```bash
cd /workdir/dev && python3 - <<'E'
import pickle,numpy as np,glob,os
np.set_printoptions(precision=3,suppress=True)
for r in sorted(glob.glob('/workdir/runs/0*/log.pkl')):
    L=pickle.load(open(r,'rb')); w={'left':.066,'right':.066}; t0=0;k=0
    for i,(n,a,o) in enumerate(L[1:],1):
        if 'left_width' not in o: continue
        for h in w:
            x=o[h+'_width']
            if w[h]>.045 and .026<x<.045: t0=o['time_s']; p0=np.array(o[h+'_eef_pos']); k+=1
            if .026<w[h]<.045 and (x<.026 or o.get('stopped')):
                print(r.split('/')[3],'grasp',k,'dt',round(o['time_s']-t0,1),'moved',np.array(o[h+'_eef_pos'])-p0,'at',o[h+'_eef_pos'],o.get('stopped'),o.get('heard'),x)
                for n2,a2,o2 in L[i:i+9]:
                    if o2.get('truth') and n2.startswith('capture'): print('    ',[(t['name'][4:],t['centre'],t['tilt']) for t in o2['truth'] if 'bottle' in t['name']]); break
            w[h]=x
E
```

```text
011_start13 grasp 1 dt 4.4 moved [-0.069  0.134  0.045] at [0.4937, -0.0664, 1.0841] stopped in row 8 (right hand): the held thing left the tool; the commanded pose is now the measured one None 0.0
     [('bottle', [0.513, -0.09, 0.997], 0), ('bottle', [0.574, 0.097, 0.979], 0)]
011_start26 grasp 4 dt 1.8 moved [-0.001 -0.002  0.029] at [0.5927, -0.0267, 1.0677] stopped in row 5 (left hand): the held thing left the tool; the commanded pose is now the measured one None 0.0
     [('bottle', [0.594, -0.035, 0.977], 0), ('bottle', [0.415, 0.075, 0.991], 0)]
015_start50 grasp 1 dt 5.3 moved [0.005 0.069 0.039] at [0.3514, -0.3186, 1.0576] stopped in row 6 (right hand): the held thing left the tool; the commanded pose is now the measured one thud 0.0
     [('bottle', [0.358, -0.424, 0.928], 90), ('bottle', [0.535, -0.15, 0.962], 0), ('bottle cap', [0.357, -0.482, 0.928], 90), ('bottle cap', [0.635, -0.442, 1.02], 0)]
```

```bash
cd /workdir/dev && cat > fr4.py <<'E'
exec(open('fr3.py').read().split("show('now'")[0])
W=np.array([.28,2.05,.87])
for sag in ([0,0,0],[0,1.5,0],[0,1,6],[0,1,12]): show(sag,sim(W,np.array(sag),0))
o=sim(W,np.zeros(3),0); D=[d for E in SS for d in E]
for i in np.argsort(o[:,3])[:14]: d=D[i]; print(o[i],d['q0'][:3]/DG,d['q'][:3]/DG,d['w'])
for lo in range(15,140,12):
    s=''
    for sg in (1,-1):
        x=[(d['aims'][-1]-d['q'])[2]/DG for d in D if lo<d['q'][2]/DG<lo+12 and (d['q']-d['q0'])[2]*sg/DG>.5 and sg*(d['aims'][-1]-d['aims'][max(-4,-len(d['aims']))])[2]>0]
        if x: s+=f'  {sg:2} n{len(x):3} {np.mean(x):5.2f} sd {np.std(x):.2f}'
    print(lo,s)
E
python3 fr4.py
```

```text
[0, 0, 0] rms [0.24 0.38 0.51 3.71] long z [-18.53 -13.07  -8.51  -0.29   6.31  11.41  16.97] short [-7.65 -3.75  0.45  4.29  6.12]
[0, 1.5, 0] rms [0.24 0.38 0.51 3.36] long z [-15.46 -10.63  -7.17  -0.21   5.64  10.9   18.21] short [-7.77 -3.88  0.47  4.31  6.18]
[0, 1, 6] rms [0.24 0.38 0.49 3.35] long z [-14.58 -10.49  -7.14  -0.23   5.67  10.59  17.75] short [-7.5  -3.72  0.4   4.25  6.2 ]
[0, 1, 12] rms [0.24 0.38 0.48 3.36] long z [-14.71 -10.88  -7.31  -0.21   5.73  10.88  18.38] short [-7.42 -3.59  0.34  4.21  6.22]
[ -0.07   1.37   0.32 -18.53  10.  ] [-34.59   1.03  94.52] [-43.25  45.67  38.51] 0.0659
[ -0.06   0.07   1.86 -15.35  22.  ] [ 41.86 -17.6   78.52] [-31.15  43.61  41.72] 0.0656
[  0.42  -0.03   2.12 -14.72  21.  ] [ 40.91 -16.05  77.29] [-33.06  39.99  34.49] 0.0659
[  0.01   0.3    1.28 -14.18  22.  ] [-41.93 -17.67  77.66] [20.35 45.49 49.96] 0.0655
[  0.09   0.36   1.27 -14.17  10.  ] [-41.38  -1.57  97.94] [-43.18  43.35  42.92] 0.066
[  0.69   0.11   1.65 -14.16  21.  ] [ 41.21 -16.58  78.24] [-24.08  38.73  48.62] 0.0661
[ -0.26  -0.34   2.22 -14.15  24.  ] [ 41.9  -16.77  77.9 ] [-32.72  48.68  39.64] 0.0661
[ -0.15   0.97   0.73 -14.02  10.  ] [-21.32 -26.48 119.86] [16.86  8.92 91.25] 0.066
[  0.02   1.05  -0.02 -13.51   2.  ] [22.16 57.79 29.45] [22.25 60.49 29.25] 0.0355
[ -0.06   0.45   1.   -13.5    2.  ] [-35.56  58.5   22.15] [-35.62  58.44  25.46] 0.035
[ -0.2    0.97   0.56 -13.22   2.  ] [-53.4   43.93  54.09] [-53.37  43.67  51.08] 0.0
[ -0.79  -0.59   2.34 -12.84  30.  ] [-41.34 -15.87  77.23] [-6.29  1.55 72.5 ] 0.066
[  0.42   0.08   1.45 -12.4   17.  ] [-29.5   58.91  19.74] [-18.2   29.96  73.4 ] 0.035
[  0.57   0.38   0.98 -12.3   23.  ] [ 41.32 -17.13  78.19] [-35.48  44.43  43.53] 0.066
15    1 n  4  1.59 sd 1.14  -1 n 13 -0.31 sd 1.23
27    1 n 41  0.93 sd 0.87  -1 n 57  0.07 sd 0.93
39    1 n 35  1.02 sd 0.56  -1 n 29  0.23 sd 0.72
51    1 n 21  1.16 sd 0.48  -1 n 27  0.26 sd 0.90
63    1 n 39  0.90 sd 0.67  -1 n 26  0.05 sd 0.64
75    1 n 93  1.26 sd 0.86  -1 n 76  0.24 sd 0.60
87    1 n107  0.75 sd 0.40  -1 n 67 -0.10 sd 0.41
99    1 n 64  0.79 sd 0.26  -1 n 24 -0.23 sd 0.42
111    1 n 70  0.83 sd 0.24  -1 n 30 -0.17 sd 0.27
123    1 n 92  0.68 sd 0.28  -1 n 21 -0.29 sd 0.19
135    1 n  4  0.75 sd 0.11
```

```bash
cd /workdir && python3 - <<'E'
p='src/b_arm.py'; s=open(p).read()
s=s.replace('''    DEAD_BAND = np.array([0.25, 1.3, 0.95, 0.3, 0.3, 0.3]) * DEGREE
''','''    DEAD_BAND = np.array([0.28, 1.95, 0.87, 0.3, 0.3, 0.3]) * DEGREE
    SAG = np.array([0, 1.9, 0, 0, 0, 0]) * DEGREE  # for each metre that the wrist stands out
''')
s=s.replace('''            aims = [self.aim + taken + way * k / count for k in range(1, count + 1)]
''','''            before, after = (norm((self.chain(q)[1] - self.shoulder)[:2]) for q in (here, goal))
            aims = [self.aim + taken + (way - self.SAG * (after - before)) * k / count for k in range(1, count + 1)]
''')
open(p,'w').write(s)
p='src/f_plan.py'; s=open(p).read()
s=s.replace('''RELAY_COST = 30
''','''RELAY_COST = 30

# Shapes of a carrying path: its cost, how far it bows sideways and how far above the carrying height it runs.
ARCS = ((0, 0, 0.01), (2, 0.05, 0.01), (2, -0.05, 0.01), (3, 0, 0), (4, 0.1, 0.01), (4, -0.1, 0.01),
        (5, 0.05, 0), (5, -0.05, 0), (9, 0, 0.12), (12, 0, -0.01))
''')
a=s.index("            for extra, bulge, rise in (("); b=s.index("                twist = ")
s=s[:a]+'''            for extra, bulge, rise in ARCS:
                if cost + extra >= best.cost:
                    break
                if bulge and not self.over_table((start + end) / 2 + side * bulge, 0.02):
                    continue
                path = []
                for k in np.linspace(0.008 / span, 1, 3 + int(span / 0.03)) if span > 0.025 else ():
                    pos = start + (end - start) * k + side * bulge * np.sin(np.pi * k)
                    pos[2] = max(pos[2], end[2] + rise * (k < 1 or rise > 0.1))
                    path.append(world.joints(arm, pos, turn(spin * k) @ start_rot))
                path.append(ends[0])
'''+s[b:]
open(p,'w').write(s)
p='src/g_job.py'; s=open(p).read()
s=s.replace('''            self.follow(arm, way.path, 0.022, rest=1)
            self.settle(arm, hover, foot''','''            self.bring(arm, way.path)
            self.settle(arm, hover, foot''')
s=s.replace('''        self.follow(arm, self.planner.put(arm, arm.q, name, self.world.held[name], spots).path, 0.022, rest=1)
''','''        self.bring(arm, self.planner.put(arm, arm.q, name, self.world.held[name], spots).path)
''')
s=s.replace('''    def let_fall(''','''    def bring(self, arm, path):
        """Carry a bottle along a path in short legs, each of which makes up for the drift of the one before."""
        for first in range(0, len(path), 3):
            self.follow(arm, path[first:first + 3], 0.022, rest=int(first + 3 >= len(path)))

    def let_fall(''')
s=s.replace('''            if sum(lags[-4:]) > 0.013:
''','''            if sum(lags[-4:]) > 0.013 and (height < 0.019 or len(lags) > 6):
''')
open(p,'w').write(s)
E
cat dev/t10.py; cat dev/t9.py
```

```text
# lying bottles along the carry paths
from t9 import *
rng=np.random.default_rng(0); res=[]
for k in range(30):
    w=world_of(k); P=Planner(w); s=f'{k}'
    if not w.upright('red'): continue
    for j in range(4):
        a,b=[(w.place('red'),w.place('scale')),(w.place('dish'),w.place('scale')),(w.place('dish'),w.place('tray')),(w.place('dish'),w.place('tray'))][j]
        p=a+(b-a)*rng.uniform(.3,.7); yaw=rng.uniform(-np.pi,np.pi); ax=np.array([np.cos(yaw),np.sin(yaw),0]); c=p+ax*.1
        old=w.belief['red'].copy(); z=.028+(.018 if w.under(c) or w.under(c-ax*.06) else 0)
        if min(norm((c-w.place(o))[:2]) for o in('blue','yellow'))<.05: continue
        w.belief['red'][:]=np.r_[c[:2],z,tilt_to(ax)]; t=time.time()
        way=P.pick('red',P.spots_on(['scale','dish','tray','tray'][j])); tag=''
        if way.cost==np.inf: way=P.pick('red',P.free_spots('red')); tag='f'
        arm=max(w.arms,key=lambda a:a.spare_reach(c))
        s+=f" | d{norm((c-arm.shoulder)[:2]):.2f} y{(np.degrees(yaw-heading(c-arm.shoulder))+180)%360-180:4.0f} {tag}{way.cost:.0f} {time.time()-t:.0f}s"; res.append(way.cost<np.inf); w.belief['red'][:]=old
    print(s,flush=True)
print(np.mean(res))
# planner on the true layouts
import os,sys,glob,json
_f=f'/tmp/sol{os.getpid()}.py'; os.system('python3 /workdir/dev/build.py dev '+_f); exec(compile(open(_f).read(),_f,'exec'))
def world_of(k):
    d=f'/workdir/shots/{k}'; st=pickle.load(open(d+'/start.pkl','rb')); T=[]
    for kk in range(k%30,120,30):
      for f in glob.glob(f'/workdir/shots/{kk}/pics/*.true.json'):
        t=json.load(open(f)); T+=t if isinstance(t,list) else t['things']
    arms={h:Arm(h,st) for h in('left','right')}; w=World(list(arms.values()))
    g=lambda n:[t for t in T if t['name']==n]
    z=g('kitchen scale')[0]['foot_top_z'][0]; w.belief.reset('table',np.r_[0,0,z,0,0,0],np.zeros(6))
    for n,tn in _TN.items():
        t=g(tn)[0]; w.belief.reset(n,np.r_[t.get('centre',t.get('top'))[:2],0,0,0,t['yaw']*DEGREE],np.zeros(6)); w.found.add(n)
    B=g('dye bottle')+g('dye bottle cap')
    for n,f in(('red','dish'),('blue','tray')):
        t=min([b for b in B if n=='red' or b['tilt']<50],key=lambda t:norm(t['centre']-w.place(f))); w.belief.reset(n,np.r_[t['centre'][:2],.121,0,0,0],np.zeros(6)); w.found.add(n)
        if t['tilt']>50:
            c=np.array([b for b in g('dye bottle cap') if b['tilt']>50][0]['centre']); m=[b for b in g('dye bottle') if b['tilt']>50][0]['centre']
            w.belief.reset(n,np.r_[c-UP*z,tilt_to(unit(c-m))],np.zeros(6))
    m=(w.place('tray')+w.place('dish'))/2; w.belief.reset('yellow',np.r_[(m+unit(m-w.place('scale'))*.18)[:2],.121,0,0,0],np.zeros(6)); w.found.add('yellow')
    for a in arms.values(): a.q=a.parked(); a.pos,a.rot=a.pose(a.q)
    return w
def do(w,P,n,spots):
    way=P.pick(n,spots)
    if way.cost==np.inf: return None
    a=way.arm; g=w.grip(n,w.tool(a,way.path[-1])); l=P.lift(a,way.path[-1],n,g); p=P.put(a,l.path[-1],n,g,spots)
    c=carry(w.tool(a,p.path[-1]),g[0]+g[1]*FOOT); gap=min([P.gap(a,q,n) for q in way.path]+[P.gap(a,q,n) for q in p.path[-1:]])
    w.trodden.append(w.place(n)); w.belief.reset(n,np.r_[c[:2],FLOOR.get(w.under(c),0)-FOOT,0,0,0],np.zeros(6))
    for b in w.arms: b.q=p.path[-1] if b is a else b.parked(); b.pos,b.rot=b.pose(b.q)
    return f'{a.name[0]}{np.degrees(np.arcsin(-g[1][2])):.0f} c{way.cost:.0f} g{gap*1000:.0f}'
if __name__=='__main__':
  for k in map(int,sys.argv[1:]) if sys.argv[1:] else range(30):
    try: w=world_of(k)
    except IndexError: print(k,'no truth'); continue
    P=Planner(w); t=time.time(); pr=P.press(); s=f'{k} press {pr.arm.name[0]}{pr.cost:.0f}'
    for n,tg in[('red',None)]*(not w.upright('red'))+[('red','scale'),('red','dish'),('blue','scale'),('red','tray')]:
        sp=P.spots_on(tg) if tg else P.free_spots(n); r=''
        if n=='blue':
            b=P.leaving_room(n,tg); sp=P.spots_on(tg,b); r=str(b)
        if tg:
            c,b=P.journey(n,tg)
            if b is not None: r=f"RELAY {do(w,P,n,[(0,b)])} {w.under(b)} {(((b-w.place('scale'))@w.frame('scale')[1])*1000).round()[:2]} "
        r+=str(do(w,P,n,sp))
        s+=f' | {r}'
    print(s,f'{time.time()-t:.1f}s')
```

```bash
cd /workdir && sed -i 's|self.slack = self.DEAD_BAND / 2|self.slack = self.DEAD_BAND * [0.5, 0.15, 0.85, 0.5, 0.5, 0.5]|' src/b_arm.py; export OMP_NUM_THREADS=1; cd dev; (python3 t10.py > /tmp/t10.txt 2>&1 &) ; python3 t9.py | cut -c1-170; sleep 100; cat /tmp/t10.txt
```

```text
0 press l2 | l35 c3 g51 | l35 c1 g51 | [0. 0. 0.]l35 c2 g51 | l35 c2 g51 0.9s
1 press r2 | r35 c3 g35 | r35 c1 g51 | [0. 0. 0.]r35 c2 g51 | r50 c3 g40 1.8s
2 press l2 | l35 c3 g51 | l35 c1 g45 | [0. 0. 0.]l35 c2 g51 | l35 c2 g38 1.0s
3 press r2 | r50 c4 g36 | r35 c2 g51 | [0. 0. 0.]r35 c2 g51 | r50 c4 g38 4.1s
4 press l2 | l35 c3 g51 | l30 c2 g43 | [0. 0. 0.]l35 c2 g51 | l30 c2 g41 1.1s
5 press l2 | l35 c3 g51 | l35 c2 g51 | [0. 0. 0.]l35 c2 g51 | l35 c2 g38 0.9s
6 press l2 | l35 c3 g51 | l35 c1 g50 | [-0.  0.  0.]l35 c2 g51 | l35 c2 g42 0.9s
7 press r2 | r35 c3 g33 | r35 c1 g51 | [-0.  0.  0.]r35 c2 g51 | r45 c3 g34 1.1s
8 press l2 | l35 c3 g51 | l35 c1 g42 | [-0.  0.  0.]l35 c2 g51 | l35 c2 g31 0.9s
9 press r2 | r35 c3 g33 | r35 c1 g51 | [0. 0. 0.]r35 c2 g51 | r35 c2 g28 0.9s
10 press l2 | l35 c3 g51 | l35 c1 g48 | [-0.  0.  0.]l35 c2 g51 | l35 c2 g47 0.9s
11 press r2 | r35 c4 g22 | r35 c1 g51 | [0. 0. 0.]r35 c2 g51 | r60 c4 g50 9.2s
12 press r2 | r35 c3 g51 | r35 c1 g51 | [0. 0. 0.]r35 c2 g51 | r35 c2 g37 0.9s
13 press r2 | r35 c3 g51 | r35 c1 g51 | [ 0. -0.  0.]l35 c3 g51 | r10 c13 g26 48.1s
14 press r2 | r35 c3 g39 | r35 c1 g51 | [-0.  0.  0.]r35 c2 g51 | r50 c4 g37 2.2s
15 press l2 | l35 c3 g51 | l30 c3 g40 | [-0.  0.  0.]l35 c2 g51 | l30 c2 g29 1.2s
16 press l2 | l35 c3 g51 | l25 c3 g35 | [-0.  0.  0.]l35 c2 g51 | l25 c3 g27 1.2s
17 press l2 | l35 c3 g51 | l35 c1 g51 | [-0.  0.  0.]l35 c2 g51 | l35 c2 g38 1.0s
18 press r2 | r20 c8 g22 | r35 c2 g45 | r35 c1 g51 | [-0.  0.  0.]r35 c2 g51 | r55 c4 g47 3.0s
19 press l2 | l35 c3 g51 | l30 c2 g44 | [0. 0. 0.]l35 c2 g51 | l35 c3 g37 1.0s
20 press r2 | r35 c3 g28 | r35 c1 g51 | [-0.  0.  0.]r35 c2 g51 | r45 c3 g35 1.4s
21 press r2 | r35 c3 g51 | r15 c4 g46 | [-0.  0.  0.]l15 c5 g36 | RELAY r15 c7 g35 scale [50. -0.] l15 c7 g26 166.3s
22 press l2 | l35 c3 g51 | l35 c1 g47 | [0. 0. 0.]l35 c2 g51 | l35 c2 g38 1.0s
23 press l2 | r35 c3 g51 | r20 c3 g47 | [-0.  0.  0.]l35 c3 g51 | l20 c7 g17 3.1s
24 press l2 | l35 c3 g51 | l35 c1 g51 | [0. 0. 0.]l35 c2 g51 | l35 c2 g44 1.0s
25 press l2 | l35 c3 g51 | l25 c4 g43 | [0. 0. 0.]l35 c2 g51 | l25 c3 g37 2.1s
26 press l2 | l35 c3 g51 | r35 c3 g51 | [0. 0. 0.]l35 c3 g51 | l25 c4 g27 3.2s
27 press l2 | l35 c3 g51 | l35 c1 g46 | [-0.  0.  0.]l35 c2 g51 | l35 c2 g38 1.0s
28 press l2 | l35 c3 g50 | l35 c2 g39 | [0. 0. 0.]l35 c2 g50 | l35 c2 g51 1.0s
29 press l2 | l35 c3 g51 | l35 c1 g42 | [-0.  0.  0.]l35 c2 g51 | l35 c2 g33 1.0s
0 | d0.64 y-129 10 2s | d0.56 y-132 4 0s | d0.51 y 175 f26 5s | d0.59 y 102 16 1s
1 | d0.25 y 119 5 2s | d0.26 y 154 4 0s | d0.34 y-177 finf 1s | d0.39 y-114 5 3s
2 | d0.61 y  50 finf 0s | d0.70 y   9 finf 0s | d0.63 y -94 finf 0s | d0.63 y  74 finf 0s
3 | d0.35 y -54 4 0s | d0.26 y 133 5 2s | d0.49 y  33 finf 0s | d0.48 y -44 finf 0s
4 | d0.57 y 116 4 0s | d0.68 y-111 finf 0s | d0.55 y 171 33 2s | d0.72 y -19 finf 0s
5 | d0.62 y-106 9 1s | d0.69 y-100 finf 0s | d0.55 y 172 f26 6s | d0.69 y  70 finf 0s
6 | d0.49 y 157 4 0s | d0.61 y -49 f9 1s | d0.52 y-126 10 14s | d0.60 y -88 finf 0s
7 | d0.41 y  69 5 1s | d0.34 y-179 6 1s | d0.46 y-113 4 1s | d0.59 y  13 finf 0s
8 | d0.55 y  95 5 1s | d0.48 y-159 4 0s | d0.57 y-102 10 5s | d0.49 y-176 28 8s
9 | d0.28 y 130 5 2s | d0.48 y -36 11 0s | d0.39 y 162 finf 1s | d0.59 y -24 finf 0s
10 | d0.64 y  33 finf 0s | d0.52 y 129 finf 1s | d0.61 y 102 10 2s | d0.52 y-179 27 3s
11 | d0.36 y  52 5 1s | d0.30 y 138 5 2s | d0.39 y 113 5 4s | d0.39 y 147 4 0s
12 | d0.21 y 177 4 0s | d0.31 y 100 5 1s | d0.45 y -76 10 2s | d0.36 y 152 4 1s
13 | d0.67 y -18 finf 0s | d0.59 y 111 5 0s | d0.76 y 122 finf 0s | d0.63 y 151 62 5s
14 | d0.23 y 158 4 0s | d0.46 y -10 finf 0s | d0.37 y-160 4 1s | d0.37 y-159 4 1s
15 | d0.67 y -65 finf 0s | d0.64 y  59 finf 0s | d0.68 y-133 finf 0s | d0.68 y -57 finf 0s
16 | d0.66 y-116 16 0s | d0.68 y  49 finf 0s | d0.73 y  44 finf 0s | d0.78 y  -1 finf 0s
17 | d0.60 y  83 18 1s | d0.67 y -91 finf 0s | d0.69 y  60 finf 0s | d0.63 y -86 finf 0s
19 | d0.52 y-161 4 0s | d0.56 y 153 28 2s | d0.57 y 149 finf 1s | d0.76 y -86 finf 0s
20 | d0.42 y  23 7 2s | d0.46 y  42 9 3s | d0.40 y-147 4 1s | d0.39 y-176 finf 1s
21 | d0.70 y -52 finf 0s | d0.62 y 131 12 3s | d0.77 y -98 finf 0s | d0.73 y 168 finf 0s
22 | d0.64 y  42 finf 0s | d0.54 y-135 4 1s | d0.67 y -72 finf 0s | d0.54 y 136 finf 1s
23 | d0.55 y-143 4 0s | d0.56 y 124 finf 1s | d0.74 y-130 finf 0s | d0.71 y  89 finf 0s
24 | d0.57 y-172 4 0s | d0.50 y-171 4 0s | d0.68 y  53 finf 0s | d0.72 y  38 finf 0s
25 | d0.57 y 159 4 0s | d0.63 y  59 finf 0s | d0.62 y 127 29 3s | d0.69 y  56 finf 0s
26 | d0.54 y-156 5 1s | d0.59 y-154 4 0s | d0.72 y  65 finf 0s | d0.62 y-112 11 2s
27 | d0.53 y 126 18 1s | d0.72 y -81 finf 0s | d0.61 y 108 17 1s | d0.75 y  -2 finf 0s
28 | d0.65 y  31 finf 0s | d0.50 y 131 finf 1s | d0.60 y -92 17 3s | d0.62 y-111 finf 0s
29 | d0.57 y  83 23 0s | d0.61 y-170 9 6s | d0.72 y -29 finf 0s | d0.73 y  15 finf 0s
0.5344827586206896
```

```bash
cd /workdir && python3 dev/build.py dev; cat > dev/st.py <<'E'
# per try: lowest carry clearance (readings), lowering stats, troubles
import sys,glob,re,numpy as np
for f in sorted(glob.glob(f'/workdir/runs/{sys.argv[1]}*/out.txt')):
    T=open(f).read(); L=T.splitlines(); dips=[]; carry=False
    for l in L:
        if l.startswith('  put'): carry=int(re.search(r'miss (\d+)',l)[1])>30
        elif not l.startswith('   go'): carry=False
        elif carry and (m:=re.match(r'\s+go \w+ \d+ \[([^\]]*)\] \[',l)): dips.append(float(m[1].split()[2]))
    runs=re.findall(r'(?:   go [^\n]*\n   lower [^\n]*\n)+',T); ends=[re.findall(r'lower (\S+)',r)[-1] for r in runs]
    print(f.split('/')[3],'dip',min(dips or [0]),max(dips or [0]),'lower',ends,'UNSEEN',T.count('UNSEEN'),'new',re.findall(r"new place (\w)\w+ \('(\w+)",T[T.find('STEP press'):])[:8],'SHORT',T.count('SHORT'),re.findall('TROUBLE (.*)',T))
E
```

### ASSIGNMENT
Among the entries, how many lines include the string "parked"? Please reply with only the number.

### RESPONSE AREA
2